Documents released by the US Food and Drug Administration (FDA) reveal that drugmaker Pfizer recorded nearly 160,000 adverse reactions to its COVID-19 vaccine in the initial months of its rollout.
The documents were obtained from a group of doctors, professors and journalists who call themselves public health professionals and doctors for Transparency, who presented a freedom of Information Act Request (FOIA) with the FDA for their release, AsumeTech reported.
The first tranche of papers reveal that how of February 2021, when Pfizer’s shooting was launched out All over the world on an emergency base, the drug manufacturer had filled out more of 42,000 case reports describing in detailing nearly 160,000 adverse reactions to jab.
These reactions ranged from mild to severe and were 1,223 fatal. The majority of these case reports involved people aged between 31 and 50 in the United States.
More than 25,000 nervous system disturbances have been reported, together with 17,000 musculoskeletal and connective tissue disorders and 14,000 gastrointestinal disorders. A range of Several autoimmune conditions have been reported together with some peculiar diseases, including 270 “Spontaneous abortions”, and accidents of herpes, epilepsy, heart failure and blows, among thousands of others.
These side effects were previously known, and have all been logged on the Centers for Disease Control and Prevention’s Vaccine Adverse Event Reporting System (VAERS) database, which as of Sunday has tracked 3,300 deaths following vaccination with Pfizer’s vaccine, a figure broadly in keeping with the company’s own data.
Critics say that some of these deaths cannot be conclusively linked to vaccination, while others argue that the true number of deaths and adverse effects is underreported.
Critically, Pfizer’s documents were used by the FDA to declare the company’s jab safe, which it did for Americans aged 16 and older in August. It has since been approved for children as young as five, and booster doses for people aged 16 and up were approved last week.
The FDA says it may take until 2096 to release all 451,000 pages it used to approve Pfizer’s vaccine.

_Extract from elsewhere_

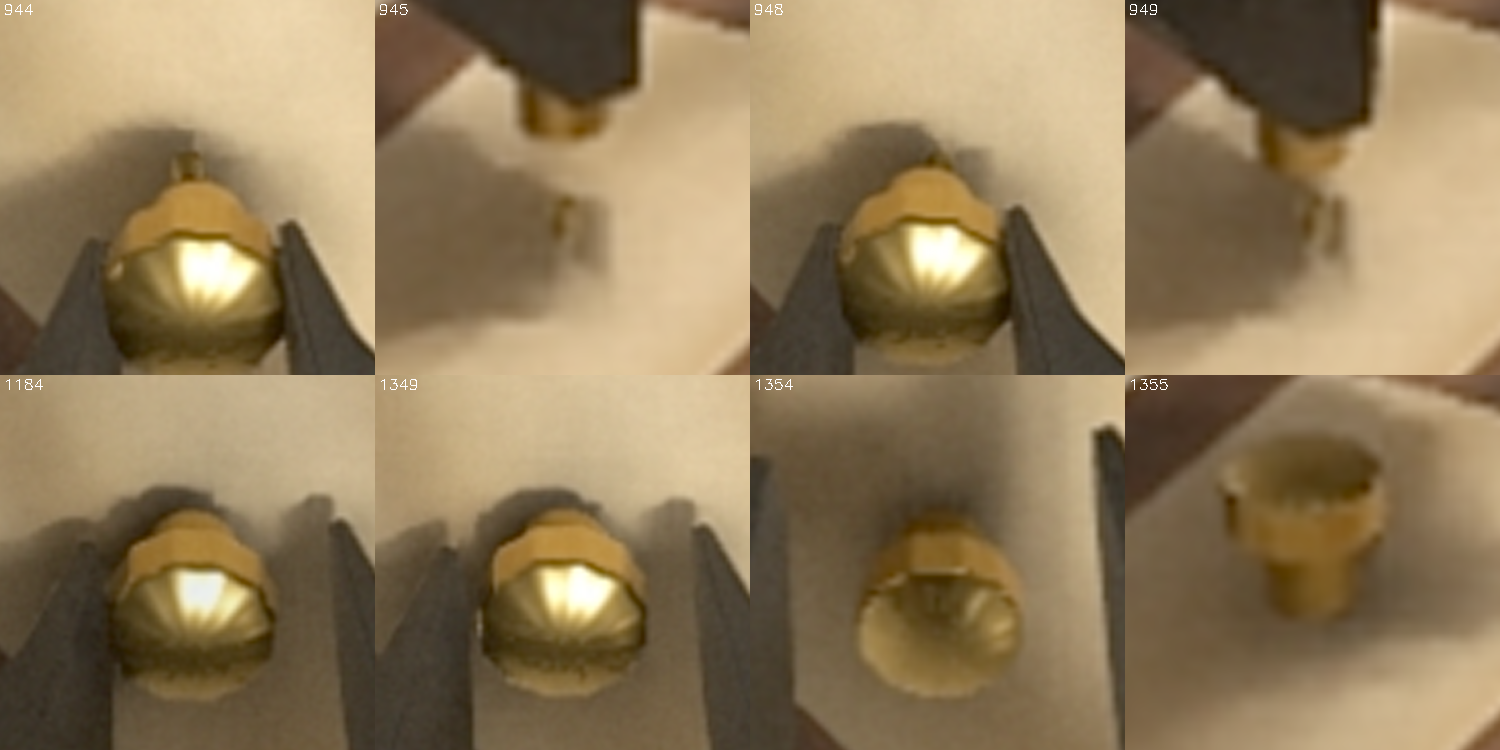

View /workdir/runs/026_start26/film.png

In the face of the more transmissible and apparently more vaccine-resistant Omicron strain of the coronavirus, the US government has continued to tout vaccination as key to defeating COVID-19. So too has Pfizer CEO Albert Bourla, who said on Wednesday that a fourth shot of his company’s vaccine may be needed to keep immunity levels up.
With one South African study showing Pfizer’s vaccine up to 40 times less effective against Omicron than previous variants, the company says it could have an Omicron-specific vaccine on the market by March 2022.